Penentuan aktivitas antioksidan menggunakan prosedur yang dilakukan
oleh Filbert (2014) dengan beberapa modifikasi. Larutan stok sampel dengan
konsentrasi 1000 µg/mL dan larutan DPPH 0,4 mM disiapkan terlebih dahulu.
Kemudian larutan stok diencerkan ke dalam berbagai variasi konsentrasi
dengan total volume 1,6 mL lalu dimasukkan ke dalam tabung reaksi sebagai
larutan uji dan dibuat juga larutan blanko. Selanjutnya, ke dalam tabung reaksi
larutan uji ditambahkan 0,4 mL DPPH dan diinkubasi selama 30 menit dalam
kondisi gelap. Setelah 30 menit, blanko dan larutan uji diukur absorbansinya
dengan menggunakan spektrofotometri UV-Vis pada panjang gelombang 517
nm.

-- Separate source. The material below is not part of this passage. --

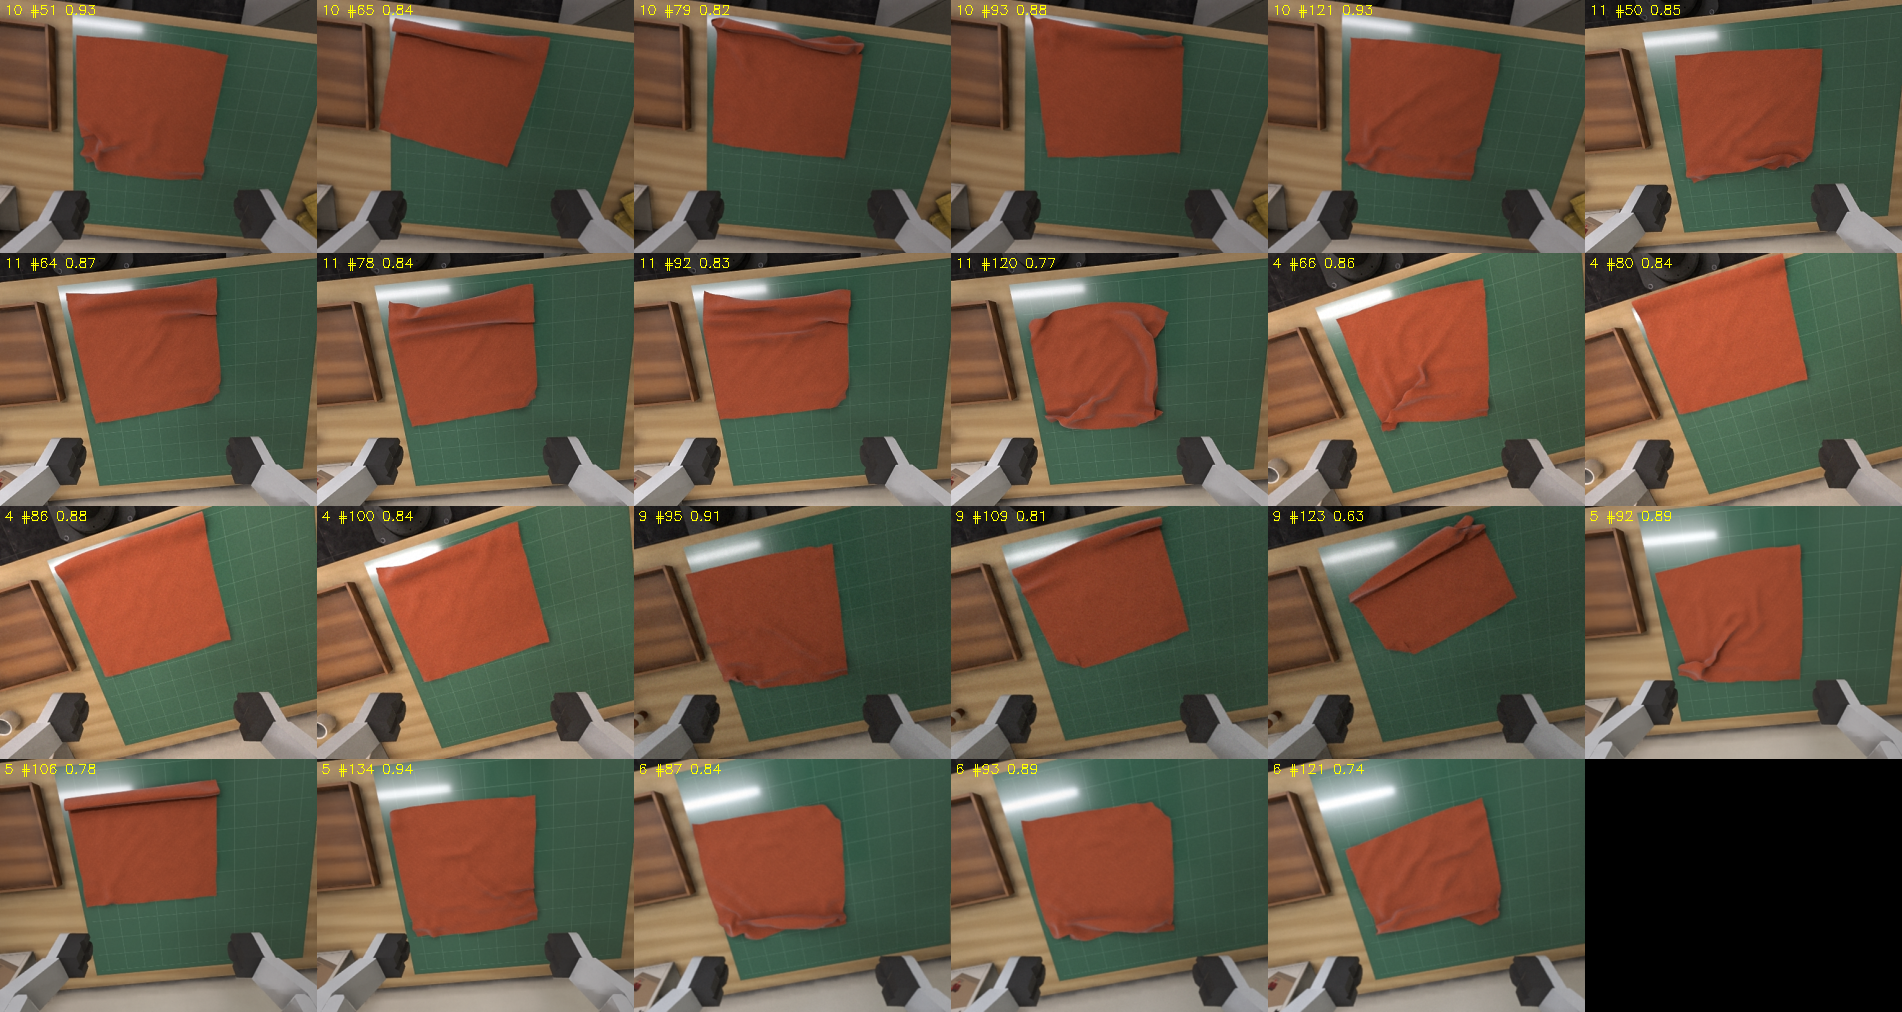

Nilai absorbansi dari tiap sampel dihitung presentase (%) inhibisinya dan
nilai IC50.
Aktivitas antioksidan yang baik ditunjukkan dengan perubahan warna dari
ungu menjadi kuning. Semakin tinggi aktivitas antioksidan maka warna ungu
DPPH akan semakin berkurang sehingga menyebabkan penurunan nilai
absorbansi sinar tampak pada spektrofotometer (Molyneux, 2004). Intensitas
perubahan warna yang telah diukur nilai absorbansinya panjang gelombang
515 nm dinyatakan sebagai persen inhibisi (%inhibisi) dimana makin kecil
nilai absorbansi maka semakin tinggi nilai %inhibisinya.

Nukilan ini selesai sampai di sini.